The Educational Theory Summer Institute 2011
Plural Societies and the Possibility of a Shared Civic Vision

This question was the focus of the Third Educational Theory Summer Institute (ETSI), held at the University of Illinois at Urbana-Champaign from August 15-17, 2011. The journal Educational Theory was pleased to recognize The Forum for the Future of Public Education as co-sponsor of this event.

Educational Theory commissioned a team of outstanding scholars to produce fresh and substantive statements on this pressing issue. Their papers appear as a special issue of Educational Theory Volume 62, no. 4. The 2011 participants were:

• Sigal Ben-Porath, University of Pennsylvania
• Katariina Holma, University of Helsinki
• Bruce Maxwell, University of Québec
• Kevin McDonough, McGill University, Canada.
• Michael S. Merry, University of Amsterdam (director)
• Charlene Tan, Nanyang Technological University
• David I. Waddington, Concordia University
• Bryan Warnick, The Ohio State University

During the first two days of the institute, participants workshopped each other's papers in internal sessions with Educational Theory staff. The institute culiminated, on Wednesday, August 17th, with an all-day open conference, featuring the scholars above and other area scholars. All of those interested in education and the possibilities of a shared moral vision were invited to attend. This event was sponsored by the College of Education at the University of Illinois at Urbana-Champaign.

Governments around the world are faced with increasingly pluralistic populations at the same time that they wrestle with shrinking public budgets and worsening unemployment which exacerbate social tensions and anxieties. As social and cultural fabrics stretch to the breaking point, a crisis of citizenship looms. Modes of belonging pull in conflicting, sometimes directly competing, directions. Faced with these challenges, states are exploring ways to reinforce civic attachments from their heterogeneous populations, but doing so is proving difficult when former ways of belonging no longer resonate with a large portion of the citizenry.

The absence of a shared moral vision in particular is salient. As centripetal forces gather momentum, the result is both a politics of fear and distrust of others. While the reasons for discordance are complex — they have economic, social and cultural causes and effects — they certainly are aggravated by the presence of different cultures, religions, and political views existing side by side without a shared moral vision. In the history of the world this is not new, of course. But what is new is the scale of the challenges governments face in galvanizing peoples from conflicting experiences and visions of morality.

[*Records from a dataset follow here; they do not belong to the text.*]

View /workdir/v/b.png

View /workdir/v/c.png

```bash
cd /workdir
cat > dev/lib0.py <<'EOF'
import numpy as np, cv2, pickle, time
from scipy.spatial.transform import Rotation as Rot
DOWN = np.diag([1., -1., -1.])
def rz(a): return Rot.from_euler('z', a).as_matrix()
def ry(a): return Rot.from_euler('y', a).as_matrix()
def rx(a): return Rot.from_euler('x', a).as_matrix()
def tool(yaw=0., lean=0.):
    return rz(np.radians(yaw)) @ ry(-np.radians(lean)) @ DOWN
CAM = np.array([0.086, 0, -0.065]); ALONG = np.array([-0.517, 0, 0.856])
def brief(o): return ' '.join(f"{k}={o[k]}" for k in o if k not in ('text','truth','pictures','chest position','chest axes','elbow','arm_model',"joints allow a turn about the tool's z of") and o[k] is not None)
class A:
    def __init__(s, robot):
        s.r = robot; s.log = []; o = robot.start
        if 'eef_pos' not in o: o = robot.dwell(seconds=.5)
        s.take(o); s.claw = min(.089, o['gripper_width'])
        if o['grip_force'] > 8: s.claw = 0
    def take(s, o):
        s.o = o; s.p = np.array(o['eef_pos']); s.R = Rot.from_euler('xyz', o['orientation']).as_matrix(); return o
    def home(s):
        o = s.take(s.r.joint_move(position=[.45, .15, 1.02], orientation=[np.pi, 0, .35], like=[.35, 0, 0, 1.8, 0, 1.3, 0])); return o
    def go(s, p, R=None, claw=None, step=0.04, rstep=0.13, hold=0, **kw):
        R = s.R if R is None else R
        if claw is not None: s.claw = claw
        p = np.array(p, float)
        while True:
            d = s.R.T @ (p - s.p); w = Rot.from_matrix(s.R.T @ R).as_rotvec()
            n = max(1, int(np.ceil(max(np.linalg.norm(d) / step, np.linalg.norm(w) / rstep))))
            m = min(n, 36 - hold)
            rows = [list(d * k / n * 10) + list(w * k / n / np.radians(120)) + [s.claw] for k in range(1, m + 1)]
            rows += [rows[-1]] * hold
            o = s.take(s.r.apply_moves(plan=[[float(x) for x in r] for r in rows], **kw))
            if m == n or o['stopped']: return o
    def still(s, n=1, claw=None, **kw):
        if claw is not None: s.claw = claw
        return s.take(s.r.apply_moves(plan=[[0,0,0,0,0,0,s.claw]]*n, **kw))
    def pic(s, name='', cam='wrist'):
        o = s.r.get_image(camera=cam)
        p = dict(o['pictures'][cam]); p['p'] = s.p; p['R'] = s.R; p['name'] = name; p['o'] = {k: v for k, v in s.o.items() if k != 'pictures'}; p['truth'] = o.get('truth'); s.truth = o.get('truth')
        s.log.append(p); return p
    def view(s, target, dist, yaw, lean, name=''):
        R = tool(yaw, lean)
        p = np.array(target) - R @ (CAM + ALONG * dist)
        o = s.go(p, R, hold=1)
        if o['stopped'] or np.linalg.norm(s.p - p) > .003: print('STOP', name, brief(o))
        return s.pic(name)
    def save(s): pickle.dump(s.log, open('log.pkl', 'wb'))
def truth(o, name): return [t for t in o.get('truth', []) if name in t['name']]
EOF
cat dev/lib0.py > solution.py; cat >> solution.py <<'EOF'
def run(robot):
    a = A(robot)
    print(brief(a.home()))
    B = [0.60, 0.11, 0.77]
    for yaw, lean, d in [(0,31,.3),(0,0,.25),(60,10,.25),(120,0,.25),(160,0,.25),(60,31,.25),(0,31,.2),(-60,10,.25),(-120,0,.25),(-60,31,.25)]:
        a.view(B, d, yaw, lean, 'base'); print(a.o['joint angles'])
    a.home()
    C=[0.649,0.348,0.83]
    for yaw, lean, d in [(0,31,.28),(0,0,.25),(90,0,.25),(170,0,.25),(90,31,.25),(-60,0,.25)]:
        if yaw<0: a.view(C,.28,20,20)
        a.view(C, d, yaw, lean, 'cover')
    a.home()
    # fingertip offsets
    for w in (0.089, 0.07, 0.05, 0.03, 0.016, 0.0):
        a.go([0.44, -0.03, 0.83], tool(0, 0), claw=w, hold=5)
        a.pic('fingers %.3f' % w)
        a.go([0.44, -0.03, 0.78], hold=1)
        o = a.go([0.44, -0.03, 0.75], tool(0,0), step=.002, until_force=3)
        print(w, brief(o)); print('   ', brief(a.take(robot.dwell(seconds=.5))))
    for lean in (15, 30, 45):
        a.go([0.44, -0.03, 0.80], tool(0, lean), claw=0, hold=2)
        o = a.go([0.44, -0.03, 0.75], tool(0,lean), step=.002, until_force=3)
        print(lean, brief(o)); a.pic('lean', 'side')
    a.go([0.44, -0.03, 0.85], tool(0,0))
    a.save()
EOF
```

Educational institutions are at the center of these challenges — challenges that can lead to cynicism and despair, or lead to new visions of hope and opportunity. But opportunities for meaningful engagement with substantive moral difference are too frequently passed up in favor of a moral rhetoric that either glosses over substantive differences, or else alienates and divides rather than inspires and unites. In the presentations for this Summer Institute we want to explore different possibilities for a shared moral vision. How can citizens be united through education when centripetal cultural forces might otherwise pull us apart?